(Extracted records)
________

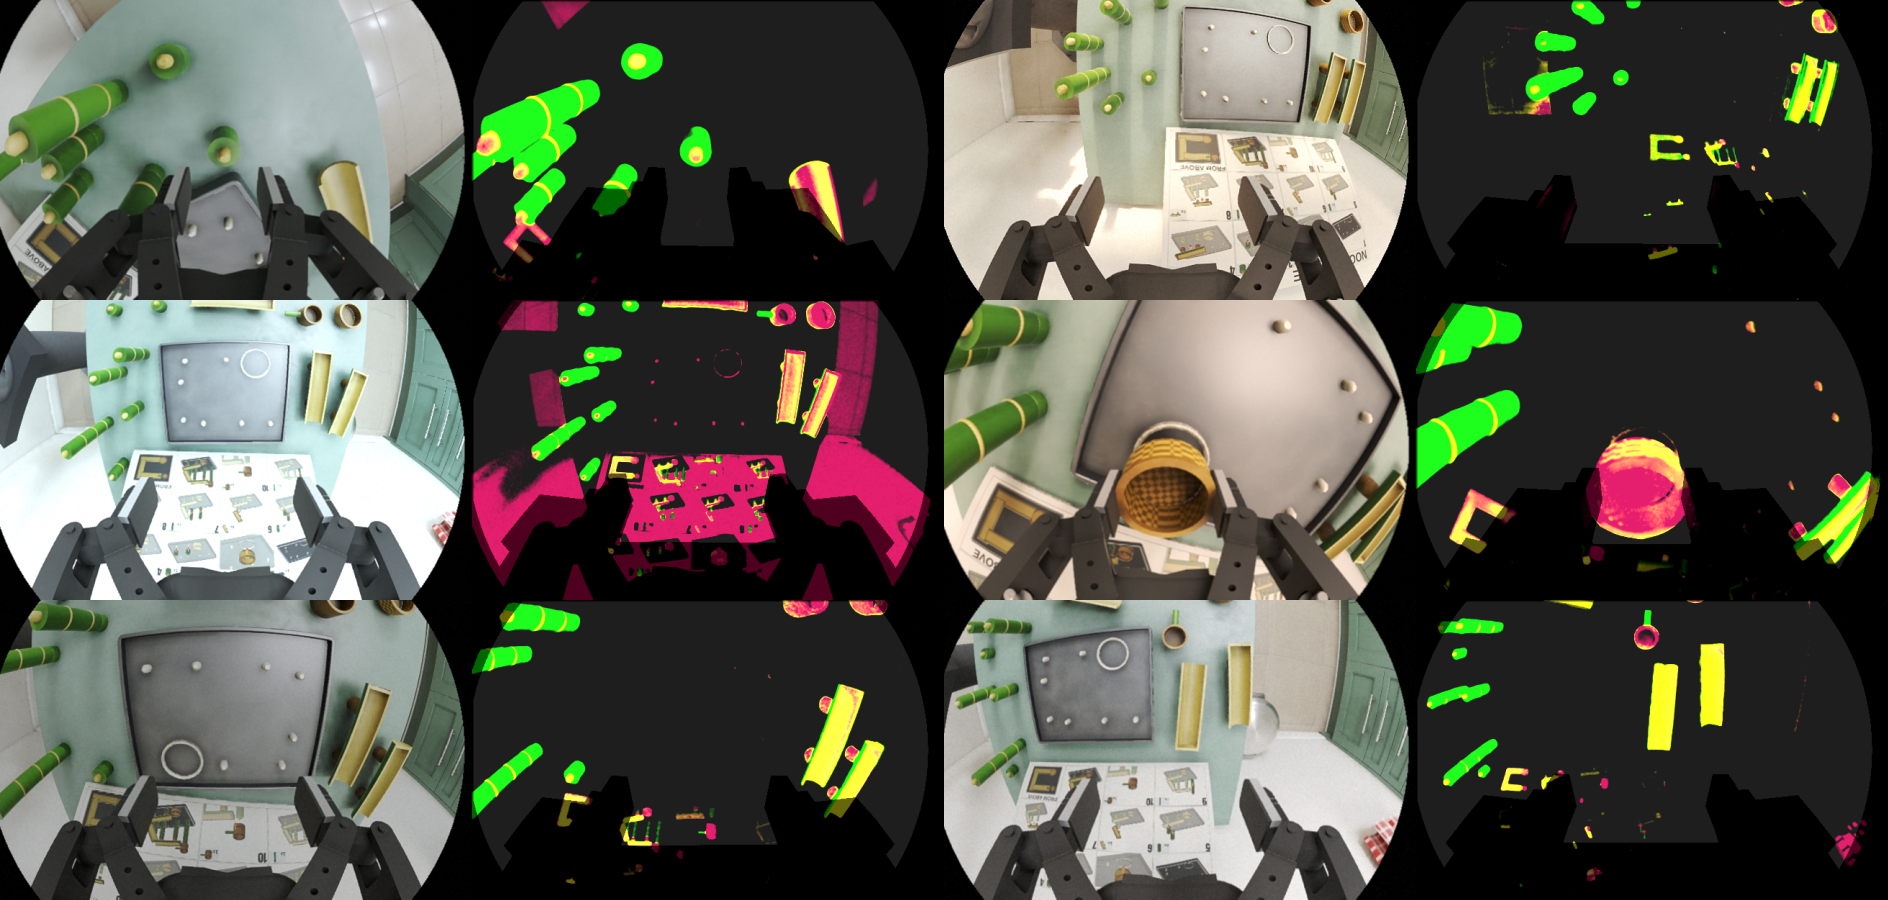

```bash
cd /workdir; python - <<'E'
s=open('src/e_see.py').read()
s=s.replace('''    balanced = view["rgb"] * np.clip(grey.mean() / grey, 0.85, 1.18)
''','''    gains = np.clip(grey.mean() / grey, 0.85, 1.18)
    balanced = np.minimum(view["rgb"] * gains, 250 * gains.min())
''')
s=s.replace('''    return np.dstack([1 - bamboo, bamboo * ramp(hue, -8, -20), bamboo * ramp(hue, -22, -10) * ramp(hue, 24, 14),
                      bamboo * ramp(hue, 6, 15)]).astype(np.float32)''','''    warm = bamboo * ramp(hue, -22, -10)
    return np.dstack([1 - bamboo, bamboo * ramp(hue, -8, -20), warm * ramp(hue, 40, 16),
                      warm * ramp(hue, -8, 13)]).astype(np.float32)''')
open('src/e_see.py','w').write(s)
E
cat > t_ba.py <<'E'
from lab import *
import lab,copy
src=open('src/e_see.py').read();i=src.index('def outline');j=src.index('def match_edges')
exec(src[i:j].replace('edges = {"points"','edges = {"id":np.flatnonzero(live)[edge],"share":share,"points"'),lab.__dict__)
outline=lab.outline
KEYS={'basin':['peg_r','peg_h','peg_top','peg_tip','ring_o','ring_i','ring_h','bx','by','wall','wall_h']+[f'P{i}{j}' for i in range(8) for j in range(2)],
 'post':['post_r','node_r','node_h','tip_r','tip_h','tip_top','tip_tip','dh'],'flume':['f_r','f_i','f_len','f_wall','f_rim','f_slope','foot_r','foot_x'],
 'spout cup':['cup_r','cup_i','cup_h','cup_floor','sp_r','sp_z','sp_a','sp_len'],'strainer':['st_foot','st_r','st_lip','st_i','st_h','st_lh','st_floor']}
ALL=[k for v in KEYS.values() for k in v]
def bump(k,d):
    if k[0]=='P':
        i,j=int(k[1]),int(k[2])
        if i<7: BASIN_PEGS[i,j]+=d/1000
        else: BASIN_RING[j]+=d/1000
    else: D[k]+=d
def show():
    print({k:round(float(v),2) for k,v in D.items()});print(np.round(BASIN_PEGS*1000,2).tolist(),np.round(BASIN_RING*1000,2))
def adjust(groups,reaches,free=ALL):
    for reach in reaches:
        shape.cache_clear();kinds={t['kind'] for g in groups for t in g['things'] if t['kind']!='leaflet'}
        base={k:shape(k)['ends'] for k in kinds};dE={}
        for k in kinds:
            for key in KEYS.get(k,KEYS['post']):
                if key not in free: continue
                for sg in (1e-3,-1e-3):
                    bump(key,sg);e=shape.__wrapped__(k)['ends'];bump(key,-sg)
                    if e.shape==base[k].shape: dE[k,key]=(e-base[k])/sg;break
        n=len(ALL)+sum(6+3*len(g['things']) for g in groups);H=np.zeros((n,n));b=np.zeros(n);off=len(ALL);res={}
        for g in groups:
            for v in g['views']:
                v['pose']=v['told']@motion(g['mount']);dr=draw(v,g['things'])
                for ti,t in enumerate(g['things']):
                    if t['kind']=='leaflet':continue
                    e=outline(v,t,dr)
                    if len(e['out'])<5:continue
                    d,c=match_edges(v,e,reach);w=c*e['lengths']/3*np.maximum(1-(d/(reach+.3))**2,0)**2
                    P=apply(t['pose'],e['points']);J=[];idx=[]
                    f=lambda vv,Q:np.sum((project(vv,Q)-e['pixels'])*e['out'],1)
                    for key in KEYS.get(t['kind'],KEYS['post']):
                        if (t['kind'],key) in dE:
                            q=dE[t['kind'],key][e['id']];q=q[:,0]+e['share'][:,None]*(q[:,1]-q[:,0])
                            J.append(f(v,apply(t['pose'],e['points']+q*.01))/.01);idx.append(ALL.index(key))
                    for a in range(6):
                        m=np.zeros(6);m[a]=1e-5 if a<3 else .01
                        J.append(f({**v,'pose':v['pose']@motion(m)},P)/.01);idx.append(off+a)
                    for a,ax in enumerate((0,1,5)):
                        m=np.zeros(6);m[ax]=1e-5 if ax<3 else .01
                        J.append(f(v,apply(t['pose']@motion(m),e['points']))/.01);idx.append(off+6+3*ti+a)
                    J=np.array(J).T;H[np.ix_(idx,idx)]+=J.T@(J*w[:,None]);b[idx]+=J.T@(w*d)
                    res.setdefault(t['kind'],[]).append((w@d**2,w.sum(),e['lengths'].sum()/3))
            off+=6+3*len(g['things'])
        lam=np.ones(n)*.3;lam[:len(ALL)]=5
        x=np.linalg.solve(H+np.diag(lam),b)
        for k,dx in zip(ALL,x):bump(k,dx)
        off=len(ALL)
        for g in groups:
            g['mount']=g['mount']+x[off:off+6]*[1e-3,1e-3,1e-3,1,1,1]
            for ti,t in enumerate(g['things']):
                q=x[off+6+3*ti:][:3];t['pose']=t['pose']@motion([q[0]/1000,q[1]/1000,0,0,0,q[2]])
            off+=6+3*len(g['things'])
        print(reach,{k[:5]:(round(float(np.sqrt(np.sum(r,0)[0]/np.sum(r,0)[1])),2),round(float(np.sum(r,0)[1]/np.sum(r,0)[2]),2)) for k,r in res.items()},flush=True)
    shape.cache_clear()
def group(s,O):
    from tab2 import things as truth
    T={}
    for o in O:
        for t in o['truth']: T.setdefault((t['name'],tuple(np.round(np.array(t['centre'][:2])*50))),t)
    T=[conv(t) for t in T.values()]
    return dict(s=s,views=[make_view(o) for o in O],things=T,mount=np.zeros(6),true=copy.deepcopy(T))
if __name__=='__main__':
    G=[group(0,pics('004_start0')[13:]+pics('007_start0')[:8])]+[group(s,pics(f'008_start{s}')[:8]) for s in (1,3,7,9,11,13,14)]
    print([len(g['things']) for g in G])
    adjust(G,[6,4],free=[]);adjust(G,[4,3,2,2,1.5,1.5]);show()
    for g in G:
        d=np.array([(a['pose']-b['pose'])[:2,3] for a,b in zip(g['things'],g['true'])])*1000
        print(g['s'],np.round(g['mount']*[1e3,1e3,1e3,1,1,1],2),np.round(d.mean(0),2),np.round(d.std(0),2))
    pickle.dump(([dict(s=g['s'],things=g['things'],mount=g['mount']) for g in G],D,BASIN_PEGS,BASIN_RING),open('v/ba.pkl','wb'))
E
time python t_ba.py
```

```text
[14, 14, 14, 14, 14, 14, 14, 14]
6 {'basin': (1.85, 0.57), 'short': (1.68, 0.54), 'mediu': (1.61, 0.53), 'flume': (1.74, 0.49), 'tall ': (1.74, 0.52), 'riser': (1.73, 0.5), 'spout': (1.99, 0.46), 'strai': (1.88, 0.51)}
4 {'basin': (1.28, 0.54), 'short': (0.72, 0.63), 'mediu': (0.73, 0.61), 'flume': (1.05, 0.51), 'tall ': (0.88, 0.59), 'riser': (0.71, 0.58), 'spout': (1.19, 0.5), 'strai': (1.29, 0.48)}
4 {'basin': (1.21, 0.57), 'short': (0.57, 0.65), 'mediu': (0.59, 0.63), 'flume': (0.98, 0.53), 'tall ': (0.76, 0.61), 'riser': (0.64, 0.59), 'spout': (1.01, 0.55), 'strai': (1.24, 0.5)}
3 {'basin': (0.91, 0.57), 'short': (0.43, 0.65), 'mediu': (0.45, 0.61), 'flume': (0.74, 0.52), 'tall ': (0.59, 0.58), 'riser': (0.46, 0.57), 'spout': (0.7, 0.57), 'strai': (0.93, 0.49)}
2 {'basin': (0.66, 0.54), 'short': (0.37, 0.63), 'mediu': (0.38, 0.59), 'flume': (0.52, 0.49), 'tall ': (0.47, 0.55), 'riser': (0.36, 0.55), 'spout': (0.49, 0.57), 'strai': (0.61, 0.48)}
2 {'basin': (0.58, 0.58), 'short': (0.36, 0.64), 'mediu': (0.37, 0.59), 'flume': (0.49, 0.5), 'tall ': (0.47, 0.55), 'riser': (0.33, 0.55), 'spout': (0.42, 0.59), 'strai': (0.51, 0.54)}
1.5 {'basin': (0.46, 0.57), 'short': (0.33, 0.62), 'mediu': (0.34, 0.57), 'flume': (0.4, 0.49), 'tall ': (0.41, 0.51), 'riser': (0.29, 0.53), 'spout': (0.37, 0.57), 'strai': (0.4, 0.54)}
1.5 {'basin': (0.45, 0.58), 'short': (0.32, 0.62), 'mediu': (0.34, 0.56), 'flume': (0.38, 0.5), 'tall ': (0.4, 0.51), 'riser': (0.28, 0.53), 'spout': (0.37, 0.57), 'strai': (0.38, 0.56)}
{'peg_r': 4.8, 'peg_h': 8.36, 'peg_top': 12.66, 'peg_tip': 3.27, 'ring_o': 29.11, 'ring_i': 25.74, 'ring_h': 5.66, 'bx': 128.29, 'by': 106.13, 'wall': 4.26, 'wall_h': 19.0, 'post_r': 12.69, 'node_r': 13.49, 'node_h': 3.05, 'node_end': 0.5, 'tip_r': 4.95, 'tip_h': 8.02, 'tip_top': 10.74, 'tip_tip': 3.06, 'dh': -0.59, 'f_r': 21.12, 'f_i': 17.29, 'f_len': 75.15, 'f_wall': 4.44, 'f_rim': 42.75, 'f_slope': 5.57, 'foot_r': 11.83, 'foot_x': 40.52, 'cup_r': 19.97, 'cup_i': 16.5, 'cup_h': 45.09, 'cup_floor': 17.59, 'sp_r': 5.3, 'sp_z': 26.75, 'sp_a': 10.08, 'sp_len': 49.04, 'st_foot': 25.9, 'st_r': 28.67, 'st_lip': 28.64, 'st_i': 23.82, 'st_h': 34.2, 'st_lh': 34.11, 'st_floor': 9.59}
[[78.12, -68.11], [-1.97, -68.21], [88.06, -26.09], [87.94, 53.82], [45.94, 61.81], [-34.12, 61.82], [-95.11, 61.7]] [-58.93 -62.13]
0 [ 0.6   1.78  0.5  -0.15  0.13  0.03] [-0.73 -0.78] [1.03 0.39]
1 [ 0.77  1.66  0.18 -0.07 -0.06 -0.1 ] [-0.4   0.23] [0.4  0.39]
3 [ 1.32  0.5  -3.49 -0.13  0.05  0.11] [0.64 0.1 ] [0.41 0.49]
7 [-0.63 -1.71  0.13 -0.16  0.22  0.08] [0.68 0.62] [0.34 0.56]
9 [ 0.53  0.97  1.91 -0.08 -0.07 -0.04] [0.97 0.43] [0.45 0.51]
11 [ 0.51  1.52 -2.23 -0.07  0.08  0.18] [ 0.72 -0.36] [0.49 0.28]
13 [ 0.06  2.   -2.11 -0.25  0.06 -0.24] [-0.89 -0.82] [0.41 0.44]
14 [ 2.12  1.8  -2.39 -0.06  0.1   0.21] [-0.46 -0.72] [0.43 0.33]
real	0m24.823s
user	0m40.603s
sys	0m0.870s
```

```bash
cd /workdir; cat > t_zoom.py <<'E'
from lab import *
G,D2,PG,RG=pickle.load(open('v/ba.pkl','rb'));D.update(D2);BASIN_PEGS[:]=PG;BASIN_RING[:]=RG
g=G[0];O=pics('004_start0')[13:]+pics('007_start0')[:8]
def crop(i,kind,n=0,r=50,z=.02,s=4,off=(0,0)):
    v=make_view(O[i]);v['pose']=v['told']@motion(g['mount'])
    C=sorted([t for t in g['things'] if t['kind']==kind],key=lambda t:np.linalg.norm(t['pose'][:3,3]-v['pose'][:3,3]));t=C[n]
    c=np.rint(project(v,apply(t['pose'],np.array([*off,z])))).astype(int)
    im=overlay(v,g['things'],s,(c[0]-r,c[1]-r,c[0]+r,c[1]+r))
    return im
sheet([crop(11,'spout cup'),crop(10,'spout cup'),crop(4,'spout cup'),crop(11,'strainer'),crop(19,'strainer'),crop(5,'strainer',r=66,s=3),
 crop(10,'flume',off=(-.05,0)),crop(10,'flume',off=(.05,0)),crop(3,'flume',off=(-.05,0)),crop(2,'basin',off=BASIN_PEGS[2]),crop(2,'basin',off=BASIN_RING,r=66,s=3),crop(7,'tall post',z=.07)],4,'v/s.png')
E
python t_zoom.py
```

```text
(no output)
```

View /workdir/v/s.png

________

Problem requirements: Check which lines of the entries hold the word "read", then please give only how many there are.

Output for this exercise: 2